I was hoping that the crashing program, when it re-booted, simply stored the Crash Data into non-volatile memory and put out a simple message that the crash has occurred, and should be investigated before shutting down.
The overall design is only very minimal data collection is built into all programs. Because this code is build automatically built into all programs, it is meant to kept as small as possible. Because it runs after a problem has occurred, it is meant to be as simple as possible.
The always-built code does several things, more than just data collection.
1: Store processor state & other useful info to RAM
2: Reduce CPU speed to 198 MHz
3: Complete USB transmission, so all Serial.print() before the problem arrives at the Arduino serial monitor
4: Try to remain USB responsive to Arduino's upload button
5: Automatically reboot after 8 seconds
Another sketch, not the one that caused the problem, can then be executed to display the report with as much formatting and fanfare as is required.

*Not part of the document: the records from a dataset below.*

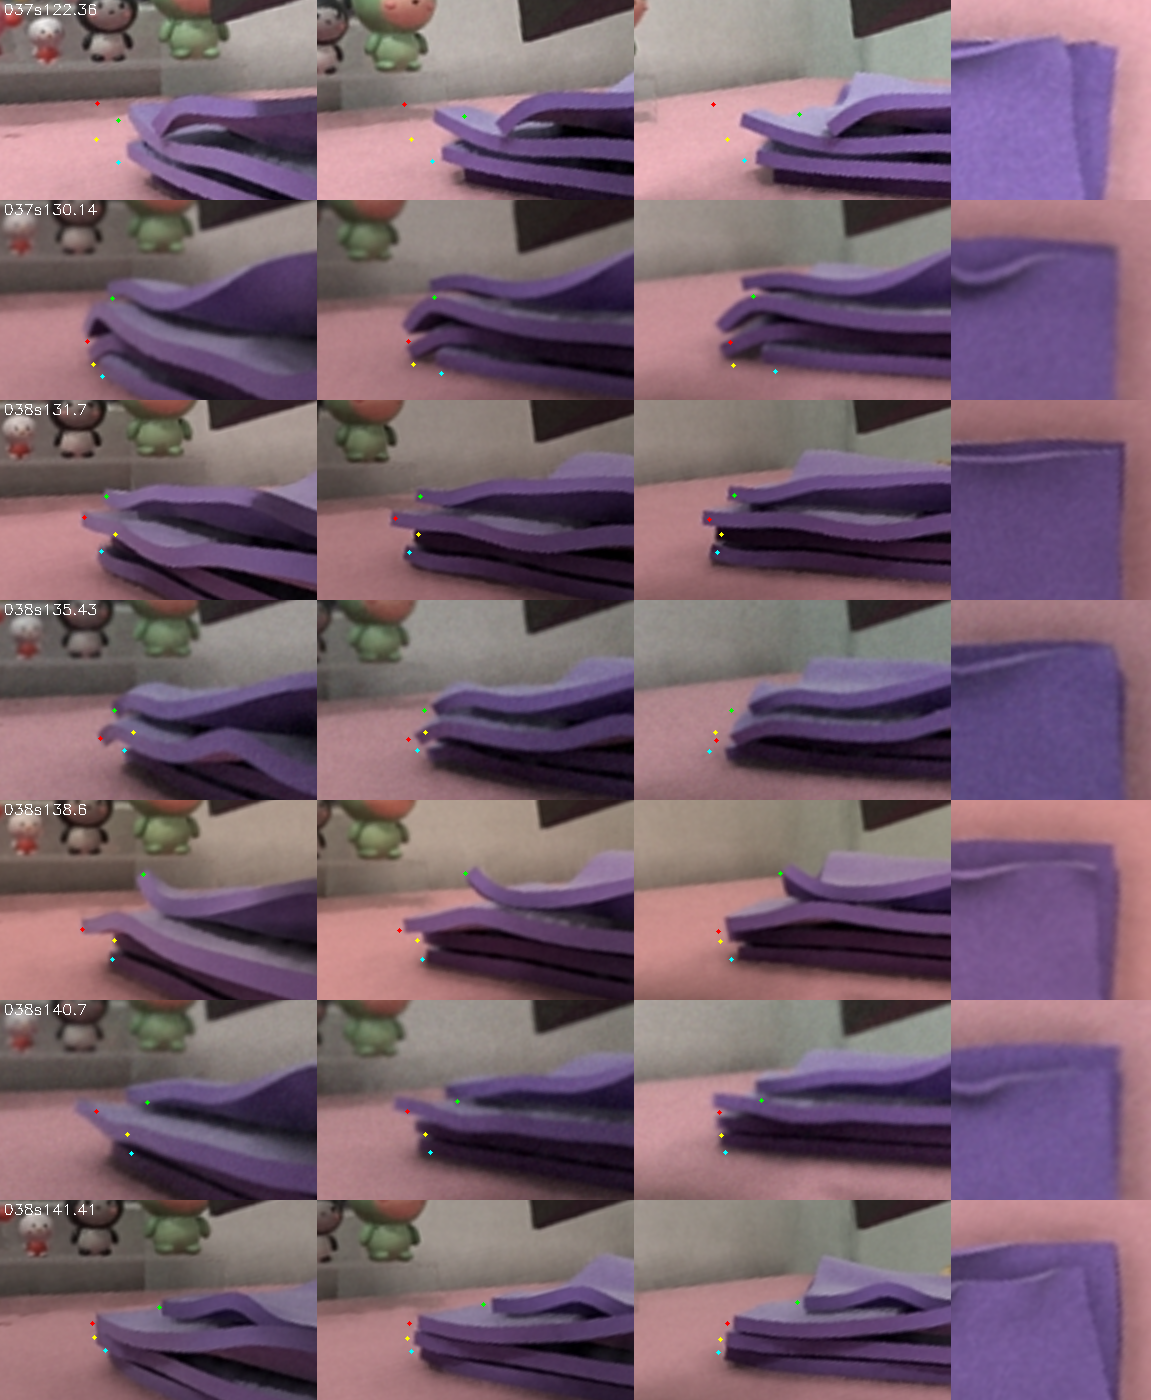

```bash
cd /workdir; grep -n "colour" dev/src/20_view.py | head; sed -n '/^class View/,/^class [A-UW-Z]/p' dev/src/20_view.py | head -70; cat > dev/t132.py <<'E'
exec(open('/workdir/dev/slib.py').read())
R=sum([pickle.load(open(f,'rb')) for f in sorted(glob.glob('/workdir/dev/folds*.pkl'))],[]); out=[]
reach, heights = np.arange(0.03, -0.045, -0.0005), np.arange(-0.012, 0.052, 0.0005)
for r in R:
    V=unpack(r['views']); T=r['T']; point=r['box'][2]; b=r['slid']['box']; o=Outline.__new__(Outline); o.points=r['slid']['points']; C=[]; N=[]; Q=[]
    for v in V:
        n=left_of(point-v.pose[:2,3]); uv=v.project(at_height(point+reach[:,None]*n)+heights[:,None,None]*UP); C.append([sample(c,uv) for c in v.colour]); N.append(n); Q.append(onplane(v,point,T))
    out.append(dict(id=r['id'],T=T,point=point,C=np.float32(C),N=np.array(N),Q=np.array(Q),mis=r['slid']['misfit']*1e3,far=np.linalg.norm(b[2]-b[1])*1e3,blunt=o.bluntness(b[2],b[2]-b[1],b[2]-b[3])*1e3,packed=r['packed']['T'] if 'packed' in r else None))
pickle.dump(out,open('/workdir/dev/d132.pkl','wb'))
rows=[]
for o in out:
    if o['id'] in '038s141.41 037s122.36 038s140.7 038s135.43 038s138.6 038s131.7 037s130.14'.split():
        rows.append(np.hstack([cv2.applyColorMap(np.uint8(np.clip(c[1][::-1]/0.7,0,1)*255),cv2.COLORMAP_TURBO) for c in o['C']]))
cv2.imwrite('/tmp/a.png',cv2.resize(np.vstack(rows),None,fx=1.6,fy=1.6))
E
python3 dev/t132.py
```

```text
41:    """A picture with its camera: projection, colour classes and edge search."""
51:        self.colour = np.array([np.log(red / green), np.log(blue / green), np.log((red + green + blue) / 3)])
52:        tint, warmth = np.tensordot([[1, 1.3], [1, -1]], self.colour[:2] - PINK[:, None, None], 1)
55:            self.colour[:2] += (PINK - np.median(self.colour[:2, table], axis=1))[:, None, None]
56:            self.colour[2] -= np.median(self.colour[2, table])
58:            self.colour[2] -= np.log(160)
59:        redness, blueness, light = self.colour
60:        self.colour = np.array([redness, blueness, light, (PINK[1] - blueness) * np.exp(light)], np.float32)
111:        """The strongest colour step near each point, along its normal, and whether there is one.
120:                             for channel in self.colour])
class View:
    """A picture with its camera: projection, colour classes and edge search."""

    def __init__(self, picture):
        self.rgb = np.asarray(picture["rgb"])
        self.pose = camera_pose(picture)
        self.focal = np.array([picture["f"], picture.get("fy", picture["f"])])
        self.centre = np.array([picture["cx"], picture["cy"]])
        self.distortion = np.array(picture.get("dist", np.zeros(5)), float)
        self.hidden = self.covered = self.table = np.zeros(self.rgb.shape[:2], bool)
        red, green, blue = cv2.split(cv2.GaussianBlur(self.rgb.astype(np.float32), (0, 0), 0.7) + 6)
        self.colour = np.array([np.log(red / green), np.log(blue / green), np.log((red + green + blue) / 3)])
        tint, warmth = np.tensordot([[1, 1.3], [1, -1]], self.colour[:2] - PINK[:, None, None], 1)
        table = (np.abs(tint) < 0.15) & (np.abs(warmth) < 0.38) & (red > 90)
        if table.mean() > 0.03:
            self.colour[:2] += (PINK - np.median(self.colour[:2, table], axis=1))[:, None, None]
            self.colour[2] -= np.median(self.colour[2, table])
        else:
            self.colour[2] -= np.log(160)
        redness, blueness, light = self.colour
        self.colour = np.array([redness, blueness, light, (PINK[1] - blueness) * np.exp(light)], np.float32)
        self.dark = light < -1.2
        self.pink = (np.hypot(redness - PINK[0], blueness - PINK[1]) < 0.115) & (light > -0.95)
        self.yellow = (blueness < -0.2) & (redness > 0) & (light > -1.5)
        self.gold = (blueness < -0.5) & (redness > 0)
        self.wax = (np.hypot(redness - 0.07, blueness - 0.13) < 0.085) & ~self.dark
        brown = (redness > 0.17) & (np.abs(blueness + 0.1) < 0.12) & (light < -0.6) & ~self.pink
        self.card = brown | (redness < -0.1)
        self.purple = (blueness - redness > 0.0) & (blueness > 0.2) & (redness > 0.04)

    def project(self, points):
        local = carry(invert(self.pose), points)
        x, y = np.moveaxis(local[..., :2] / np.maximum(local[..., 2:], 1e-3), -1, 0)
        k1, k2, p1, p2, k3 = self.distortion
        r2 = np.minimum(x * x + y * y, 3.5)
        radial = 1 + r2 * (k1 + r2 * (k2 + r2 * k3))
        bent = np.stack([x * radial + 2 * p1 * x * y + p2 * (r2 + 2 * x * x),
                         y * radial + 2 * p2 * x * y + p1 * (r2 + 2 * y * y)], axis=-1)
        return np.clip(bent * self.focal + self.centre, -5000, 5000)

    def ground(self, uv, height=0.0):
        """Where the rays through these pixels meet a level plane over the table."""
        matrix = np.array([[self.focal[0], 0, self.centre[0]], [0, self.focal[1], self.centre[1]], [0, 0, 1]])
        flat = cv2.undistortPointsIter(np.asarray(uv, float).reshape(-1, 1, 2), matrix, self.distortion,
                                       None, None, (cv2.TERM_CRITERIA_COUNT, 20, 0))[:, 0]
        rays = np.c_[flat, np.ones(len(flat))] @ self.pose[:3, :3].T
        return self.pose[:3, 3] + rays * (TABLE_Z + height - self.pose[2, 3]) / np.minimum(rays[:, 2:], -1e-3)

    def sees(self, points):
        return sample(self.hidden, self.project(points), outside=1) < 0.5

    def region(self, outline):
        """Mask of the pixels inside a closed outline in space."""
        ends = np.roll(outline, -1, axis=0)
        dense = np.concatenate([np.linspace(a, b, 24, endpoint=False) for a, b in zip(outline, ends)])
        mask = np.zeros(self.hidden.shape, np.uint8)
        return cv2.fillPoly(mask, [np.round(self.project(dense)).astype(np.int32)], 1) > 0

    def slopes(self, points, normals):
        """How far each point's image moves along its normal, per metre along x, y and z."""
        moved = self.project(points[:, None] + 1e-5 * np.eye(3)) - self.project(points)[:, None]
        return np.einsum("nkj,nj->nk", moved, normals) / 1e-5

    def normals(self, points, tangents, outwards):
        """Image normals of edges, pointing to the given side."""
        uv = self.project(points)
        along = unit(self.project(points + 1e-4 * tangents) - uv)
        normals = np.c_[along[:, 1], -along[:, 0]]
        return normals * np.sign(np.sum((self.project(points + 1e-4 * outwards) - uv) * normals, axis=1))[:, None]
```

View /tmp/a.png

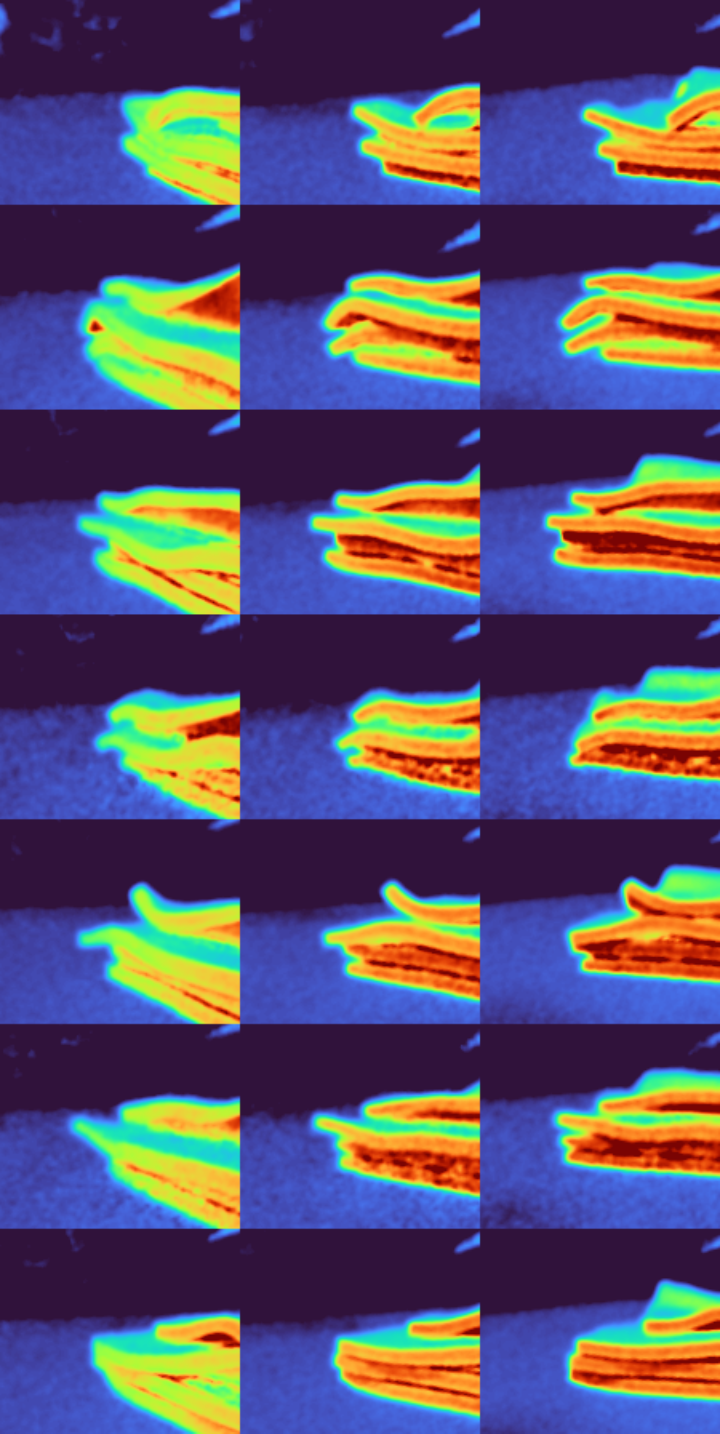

You can do this, but as I tried to explain a few days ago
when you brought this up on another thread, the fault handler and CrashReport are lightweight tools meant to give you a way to build this yourself. They aren't meant to do everything for you.
Don't be unhappy that it's not logging data to EEPROM. It's not supposed to do that. It only makes the data available for you to do with as you wish. If you want the data logged somewhere, that's your job.
You must remember that a large number of Teensys are used remote with out any display.
Indeed, that's the reason it's designed this way. Only you know how your actual application works. That's why this system is designed to give you tools to build your own solution.
The unused interrupt function performs those 5 low-level tasks using simple & minimal code. Then it up to you to use CrashReport and/or your own code to inspect (or save & inspect) the data in the way which works for your application.
If you don't use CrashReport or anything else in your code to view the data from step #1, you're still getting those 5 steps built into every program. Today with 1.53 and earlier versions, nearly all crashes result in a hung board which needs a power cycle to recover or a physical button press to get back into programming mode. Data logging for common problems (but not all types of crashes) is just one of the features.